The Options to be issued pursuant to this Prospectus entitle the holder to subscribe for Shares on the following terms and conditions:

  • (a) Subject to paragraph (k), each Option gives the Optionholder the right to subscribe for one Share.

  • (b) The Options will expire at 5:00pm on 31 December 2014 ( Expiry Date ). Any Option not exercised before the Expiry Date will automatically lapse on the Expiry Date.

  • (c) The amount payable upon exercise of each Option will be $0.03 ( Exercise Price ).

  • (d) The Options held by each Optionholder may be exercised in whole or in part, and if exercised in part, multiples of 1,000 must be exercised on each occasion.

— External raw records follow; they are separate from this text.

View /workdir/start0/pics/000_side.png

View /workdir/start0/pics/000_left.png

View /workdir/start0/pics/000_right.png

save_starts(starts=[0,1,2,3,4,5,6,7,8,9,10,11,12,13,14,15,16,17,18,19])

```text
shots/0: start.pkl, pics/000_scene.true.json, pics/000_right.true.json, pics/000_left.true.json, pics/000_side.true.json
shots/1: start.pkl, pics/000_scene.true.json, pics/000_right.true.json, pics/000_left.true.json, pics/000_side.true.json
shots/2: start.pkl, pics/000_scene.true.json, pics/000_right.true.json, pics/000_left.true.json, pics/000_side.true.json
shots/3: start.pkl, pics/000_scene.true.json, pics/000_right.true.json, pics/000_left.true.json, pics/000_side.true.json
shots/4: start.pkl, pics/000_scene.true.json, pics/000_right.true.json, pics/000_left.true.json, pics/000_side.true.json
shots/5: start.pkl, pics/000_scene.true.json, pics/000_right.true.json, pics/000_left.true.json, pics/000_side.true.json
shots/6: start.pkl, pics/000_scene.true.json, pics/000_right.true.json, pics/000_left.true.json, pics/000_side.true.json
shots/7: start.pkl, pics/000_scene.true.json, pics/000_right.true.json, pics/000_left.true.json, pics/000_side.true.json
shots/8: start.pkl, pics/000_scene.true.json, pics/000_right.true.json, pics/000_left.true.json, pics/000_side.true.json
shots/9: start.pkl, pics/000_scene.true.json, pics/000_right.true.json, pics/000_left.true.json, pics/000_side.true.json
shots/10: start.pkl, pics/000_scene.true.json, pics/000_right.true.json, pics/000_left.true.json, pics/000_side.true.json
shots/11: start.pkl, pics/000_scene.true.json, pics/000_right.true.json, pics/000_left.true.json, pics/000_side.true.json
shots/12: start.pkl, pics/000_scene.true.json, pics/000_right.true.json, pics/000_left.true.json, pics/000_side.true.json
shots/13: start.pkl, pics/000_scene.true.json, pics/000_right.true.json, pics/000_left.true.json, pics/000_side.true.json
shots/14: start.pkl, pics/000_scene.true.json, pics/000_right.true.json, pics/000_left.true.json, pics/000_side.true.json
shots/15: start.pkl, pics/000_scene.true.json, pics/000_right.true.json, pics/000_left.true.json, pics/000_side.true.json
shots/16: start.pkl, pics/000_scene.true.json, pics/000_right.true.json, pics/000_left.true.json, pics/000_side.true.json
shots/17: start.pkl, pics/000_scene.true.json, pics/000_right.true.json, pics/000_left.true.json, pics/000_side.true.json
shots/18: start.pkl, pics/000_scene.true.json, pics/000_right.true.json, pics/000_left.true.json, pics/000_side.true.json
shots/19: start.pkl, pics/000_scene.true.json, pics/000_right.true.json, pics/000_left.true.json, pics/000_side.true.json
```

  • (e) An Optionholder may exercise their Options by lodging with the Company, before the Expiry Date:

  • (i) a written notice of exercise of Options specifying the number of Options being exercised; and

  • (ii) a cheque or electronic funds transfer for the Exercise Price for the number of Options being exercised;

( Exercise Notice ).

  • (f) An Exercise Notice is only effective when the Company has received the full amount of the Exercise Price in cleared funds.

  • (g) Within 10 Business Days of receipt of the Exercise Notice accompanied by the Exercise Price, the Company will allot the number of Shares required under these terms and conditions in respect of the number of Options specified in the Exercise Notice.

  • (h) The Company will apply for quotation of the Options on ASX and all Options are freely transferable.

  • (i) All Shares allotted upon the exercise of Options will upon allotment rank pari passu in all respects with other Shares.

  • (j) The Company will apply for quotation of all Shares allotted pursuant to the exercise of Options on ASX within 10 Business Days after the date of allotment of those Shares.

  • (k) If at any time the issued capital of the Company is reconstructed, all rights of an Optionholder are to be changed in a manner consistent with the Corporations Act and the ASX Listing Rules at the time of the reconstruction.

  • (l) There are no participating rights or entitlements inherent in the Options and Optionholders will not be entitled to participate in new issues of capital offered to Shareholders during the currency of the Options.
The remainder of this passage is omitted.